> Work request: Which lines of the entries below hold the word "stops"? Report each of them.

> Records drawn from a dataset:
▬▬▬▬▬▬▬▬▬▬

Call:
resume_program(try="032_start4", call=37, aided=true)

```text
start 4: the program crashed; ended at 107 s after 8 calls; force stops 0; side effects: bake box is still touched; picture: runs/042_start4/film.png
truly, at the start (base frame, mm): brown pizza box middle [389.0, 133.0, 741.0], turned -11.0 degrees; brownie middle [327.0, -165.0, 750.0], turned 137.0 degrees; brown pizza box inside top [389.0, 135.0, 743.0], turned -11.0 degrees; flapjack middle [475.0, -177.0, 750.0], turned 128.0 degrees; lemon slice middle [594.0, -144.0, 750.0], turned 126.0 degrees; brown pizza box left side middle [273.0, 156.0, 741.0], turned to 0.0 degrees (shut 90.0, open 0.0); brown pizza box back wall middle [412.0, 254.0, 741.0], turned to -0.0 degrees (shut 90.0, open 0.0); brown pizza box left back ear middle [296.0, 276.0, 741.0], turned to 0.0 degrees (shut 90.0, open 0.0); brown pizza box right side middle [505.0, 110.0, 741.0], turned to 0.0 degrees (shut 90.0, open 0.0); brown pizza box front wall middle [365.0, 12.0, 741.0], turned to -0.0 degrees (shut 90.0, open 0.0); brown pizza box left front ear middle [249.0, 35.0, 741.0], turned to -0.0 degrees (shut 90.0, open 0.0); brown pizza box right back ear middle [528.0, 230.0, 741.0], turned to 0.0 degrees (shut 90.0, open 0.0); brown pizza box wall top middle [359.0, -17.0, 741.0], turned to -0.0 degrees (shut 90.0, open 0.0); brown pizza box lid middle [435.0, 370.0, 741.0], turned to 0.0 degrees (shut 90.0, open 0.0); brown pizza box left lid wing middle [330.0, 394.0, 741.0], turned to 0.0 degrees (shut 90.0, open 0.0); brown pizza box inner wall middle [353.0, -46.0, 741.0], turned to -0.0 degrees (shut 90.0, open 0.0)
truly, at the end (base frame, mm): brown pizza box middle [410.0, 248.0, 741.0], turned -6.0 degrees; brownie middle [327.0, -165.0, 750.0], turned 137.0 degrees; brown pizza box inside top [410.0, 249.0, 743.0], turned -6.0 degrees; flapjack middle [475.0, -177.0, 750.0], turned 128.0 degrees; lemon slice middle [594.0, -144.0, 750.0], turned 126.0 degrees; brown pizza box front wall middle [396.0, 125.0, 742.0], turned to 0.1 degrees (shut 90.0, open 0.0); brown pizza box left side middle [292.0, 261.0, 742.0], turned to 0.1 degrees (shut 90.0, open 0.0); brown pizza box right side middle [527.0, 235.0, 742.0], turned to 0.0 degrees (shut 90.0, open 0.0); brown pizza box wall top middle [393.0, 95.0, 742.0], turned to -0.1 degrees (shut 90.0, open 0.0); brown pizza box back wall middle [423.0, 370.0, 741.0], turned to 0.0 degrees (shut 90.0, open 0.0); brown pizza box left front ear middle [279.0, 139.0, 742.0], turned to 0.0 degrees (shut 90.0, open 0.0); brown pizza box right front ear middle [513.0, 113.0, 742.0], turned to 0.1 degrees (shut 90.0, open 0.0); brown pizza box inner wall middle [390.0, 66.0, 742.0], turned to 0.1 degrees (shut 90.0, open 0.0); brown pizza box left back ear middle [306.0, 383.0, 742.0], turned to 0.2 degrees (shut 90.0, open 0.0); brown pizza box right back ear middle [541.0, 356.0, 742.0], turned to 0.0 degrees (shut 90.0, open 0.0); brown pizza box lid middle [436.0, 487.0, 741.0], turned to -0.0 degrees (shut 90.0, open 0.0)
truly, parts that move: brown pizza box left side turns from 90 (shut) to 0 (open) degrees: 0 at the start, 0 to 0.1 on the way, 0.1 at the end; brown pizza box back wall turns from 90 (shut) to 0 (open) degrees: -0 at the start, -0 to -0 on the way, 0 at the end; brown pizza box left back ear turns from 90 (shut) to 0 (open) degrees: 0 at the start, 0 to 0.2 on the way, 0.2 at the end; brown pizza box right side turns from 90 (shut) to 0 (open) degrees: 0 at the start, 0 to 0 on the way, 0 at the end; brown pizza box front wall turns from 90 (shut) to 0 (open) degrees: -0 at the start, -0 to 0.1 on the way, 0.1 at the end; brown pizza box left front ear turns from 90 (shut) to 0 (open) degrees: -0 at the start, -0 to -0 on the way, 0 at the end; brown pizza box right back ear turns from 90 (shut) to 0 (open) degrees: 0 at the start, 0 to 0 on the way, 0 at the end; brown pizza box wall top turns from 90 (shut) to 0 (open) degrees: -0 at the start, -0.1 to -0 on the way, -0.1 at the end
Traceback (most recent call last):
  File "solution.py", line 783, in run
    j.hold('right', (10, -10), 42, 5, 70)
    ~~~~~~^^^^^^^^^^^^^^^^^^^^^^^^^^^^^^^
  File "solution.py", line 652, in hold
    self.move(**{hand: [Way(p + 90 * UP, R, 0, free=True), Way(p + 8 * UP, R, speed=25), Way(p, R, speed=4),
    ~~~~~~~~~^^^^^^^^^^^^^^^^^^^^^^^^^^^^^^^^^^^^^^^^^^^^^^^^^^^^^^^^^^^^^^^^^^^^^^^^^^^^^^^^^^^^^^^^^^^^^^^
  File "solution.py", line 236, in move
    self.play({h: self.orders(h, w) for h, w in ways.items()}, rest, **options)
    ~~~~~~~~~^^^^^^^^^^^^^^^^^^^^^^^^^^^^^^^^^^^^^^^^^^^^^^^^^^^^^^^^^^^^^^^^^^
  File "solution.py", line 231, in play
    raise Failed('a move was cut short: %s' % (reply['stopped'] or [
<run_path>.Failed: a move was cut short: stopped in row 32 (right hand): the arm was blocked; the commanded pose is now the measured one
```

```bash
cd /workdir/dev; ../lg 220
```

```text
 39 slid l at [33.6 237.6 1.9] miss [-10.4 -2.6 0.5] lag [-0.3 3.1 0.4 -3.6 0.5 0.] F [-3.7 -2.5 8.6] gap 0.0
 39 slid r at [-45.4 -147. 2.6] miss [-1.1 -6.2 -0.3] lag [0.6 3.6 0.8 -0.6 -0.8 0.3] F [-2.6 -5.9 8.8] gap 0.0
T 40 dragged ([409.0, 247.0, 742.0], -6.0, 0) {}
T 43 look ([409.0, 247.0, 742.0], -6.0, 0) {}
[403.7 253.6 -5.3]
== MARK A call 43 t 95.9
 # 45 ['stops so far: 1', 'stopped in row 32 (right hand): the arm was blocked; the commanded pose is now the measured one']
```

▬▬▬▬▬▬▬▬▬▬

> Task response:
start 4: the program crashed; ended at 107 s after 8 calls; force stops 0; side effects: bake box is still touched; picture: runs/042_start4/film.png
 # 45 ['stops so far: 1', 'stopped in row 32 (right hand): the arm was blocked; the commanded pose is now the measured one']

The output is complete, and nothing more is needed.